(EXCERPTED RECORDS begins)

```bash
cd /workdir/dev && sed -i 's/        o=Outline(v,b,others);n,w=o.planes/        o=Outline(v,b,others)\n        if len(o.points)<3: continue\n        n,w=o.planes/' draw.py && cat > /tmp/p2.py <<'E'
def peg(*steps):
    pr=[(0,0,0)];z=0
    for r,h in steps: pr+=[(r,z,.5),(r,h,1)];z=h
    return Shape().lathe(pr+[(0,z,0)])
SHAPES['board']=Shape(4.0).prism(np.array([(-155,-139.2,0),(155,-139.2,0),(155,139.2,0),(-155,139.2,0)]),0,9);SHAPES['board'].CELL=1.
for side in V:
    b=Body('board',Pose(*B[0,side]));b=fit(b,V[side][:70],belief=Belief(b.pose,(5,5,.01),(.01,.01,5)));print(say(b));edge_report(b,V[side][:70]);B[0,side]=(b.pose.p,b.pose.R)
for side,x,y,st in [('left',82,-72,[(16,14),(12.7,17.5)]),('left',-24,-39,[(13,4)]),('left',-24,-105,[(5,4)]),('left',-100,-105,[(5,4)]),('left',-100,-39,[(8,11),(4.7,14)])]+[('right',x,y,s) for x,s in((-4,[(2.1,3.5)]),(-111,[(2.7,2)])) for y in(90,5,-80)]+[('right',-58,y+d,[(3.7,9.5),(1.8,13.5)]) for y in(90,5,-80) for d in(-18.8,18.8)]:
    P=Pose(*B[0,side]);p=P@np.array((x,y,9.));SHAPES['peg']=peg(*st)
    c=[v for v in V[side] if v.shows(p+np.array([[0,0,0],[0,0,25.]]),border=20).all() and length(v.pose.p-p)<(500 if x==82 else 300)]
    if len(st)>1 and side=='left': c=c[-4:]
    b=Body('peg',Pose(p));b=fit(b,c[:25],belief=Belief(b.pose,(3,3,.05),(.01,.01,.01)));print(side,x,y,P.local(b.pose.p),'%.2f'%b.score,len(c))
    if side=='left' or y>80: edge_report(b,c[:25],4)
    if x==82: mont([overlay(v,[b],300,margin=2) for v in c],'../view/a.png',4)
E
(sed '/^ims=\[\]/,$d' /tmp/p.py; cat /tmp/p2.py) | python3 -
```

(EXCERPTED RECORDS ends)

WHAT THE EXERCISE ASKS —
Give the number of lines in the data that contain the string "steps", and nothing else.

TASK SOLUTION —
2